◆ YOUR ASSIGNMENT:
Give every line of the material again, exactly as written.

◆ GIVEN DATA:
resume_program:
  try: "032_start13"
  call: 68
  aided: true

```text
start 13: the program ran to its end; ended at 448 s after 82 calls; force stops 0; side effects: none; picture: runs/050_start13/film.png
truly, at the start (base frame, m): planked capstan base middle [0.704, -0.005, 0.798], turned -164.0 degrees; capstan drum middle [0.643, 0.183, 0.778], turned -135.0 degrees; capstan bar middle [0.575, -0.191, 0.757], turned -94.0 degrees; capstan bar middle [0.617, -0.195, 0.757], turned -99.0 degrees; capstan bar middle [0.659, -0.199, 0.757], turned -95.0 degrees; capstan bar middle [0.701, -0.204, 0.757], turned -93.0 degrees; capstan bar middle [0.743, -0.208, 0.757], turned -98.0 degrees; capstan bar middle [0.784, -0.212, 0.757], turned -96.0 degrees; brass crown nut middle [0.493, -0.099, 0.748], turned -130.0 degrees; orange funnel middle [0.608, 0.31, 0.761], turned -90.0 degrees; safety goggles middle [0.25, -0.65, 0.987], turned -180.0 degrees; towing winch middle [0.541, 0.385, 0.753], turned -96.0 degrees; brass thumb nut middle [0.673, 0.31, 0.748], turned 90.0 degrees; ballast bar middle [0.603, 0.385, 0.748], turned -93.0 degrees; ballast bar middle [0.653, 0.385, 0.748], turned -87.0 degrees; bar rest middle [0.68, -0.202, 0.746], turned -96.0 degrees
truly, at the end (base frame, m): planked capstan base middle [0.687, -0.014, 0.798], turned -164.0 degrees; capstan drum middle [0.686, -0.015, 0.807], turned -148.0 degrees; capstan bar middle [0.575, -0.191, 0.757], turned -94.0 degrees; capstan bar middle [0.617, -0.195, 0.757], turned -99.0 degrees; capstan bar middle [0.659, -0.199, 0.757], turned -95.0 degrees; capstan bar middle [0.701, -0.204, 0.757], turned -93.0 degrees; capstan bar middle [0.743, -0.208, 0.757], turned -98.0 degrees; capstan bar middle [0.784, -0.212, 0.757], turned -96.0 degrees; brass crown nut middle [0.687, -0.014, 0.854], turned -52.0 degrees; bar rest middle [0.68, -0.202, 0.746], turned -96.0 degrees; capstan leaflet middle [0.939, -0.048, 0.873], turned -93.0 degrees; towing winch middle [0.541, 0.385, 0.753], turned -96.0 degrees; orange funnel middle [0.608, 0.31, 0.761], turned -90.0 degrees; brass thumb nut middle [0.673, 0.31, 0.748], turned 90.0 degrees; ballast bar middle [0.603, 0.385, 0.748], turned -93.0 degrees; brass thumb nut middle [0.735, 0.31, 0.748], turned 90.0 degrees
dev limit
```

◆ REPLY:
resume_program:
  try: "032_start13"
  call: 68
  aided: true

```text
start 13: the program ran to its end; ended at 448 s after 82 calls; force stops 0; side effects: none; picture: runs/050_start13/film.png
truly, at the start (base frame, m): planked capstan base middle [0.704, -0.005, 0.798], turned -164.0 degrees; capstan drum middle [0.643, 0.183, 0.778], turned -135.0 degrees; capstan bar middle [0.575, -0.191, 0.757], turned -94.0 degrees; capstan bar middle [0.617, -0.195, 0.757], turned -99.0 degrees; capstan bar middle [0.659, -0.199, 0.757], turned -95.0 degrees; capstan bar middle [0.701, -0.204, 0.757], turned -93.0 degrees; capstan bar middle [0.743, -0.208, 0.757], turned -98.0 degrees; capstan bar middle [0.784, -0.212, 0.757], turned -96.0 degrees; brass crown nut middle [0.493, -0.099, 0.748], turned -130.0 degrees; orange funnel middle [0.608, 0.31, 0.761], turned -90.0 degrees; safety goggles middle [0.25, -0.65, 0.987], turned -180.0 degrees; towing winch middle [0.541, 0.385, 0.753], turned -96.0 degrees; brass thumb nut middle [0.673, 0.31, 0.748], turned 90.0 degrees; ballast bar middle [0.603, 0.385, 0.748], turned -93.0 degrees; ballast bar middle [0.653, 0.385, 0.748], turned -87.0 degrees; bar rest middle [0.68, -0.202, 0.746], turned -96.0 degrees
truly, at the end (base frame, m): planked capstan base middle [0.687, -0.014, 0.798], turned -164.0 degrees; capstan drum middle [0.686, -0.015, 0.807], turned -148.0 degrees; capstan bar middle [0.575, -0.191, 0.757], turned -94.0 degrees; capstan bar middle [0.617, -0.195, 0.757], turned -99.0 degrees; capstan bar middle [0.659, -0.199, 0.757], turned -95.0 degrees; capstan bar middle [0.701, -0.204, 0.757], turned -93.0 degrees; capstan bar middle [0.743, -0.208, 0.757], turned -98.0 degrees; capstan bar middle [0.784, -0.212, 0.757], turned -96.0 degrees; brass crown nut middle [0.687, -0.014, 0.854], turned -52.0 degrees; bar rest middle [0.68, -0.202, 0.746], turned -96.0 degrees; capstan leaflet middle [0.939, -0.048, 0.873], turned -93.0 degrees; towing winch middle [0.541, 0.385, 0.753], turned -96.0 degrees; orange funnel middle [0.608, 0.31, 0.761], turned -90.0 degrees; brass thumb nut middle [0.673, 0.31, 0.748], turned 90.0 degrees; ballast bar middle [0.603, 0.385, 0.748], turned -93.0 degrees; brass thumb nut middle [0.735, 0.31, 0.748], turned 90.0 degrees
dev limit
```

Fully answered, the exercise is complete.